Hong Kong in particular has had many controversies over whether developers have overstated the square footage of apartments and the value per square foot of often-complicated transactions.
Henderson Land said that the apartment on Hong Kong Island, near the top of a skyscraper overlooking Victoria Harbor, was a two-story unit with five bedroom suites. It measures 572 square meters, or 6,157 square feet, and has a garden of 340 square feet, for a price per square foot of 71,289 Hong Kong dollars, including the garden. That measurement includes common areas like elevator lobbies that are partially allocated to individual units.
Most real estate markets use a narrower definition of square footage, excluding such common areas. Henderson Land said the price per square foot of usable area, a more common international measure, was about 88,000 Hong Kong dollars, or $11,350.
The apartment building has its own ballroom, outdoor swimming pool, fitness center and outdoor yoga area. Another unit on the same floor just sold for 397 million Hong Kong dollars.
Last month, a local businessman bought a one-bedroom apartment of 816 square feet at a luxury development across the harbor in Kowloon for 24.5 million dollars.
Hong Kong’s real estate market is unusual because the local government owns virtually all of the land and leases it to developers for periods of as long as 99 years. Each lease contains strict zoning rules governing the square footage of the building that may be erected, how the building may be used and other uses; changes to the lease typically require lengthy negotiations with the government, as well as very large payments.
Hong Kong has more than 1,000 old industrial buildings left from its days as a manufacturing hub before almost all of the factories moved across the border to mainland China in the 1980s and 1990s to take advantage of low-cost labor.
Because of a strict requirement that they be used by manufacturing companies, many of the buildings are vacant or serve as warehouses for manufacturers across the border even though the buildings occupy prime locations.
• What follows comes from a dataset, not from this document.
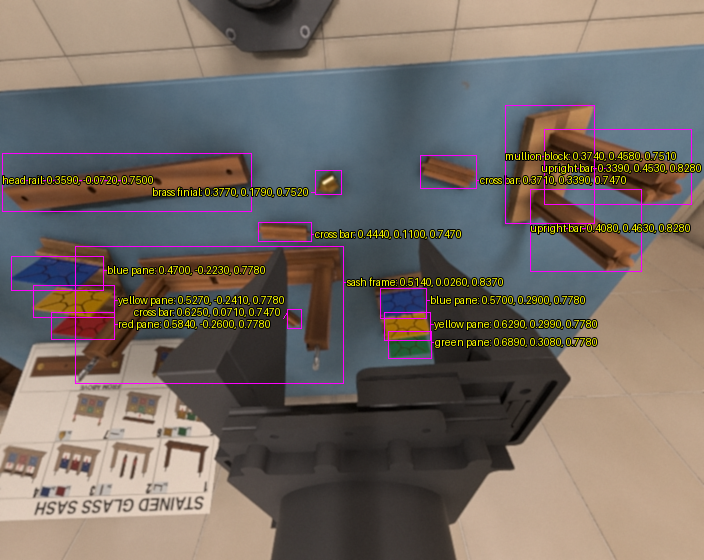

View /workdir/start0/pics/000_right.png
Mr. Tsang said Wednesday that his government planned to start allowing the conversion or redevelopment of these buildings, which have a combined floor area of 87 Empire State Buildings, or 17 million square meters, into commercial real estate.
Property values are a subject of almost daily speculation in Hong Kong, where half of residents own their homes and most of the rest live in subsidized or government-owned housing. Mr. Tsang pointedly avoided any suggestion that the buildings would be turned into residential real estate.
His predecessor, Tung Chee-hwa, tried to address Hong Kong’s chronic housing shortage and high prices by increasing leases to developers so as to increase the supply of apartments. The effort got under way just as the Asian financial crisis hit in 1997 and 1998 and contributed to a 68 percent plunge in residential real estate prices from 1997 until a trough in the early summer of 2003, near the end of an outbreak of severe acute respiratory syndrome, or SARS.
Lau Siu Kai, the head of the central policy unit of the Hong Kong government, said at a news conference with foreign correspondents Wednesday that the government particularly wanted to use the nearly vacant industrial buildings to house companies from six industries that Hong Kong was trying to develop: education services, medical services, testing and certification, environmental industries, innovation and technology, and cultural and creative industries.
Some economists warn that if U.S. interest rates start to rise, real estate buyers in Hong Kong could be severely squeezed. Virtually all mortgages in Hong Kong are issued at floating rates pegged to banks’ prime rates, with no lock on the interest rate even in the first weeks of the mortgage.
Still, the record price set Wednesday is not likely to last long. The latest deal was for an apartment on the second-highest floor at 39 Conduit Road; the penthouse has yet to go on sale, with Henderson Land expecting to price it at 100,000 Hong Kong dollars per square foot, or $12,900.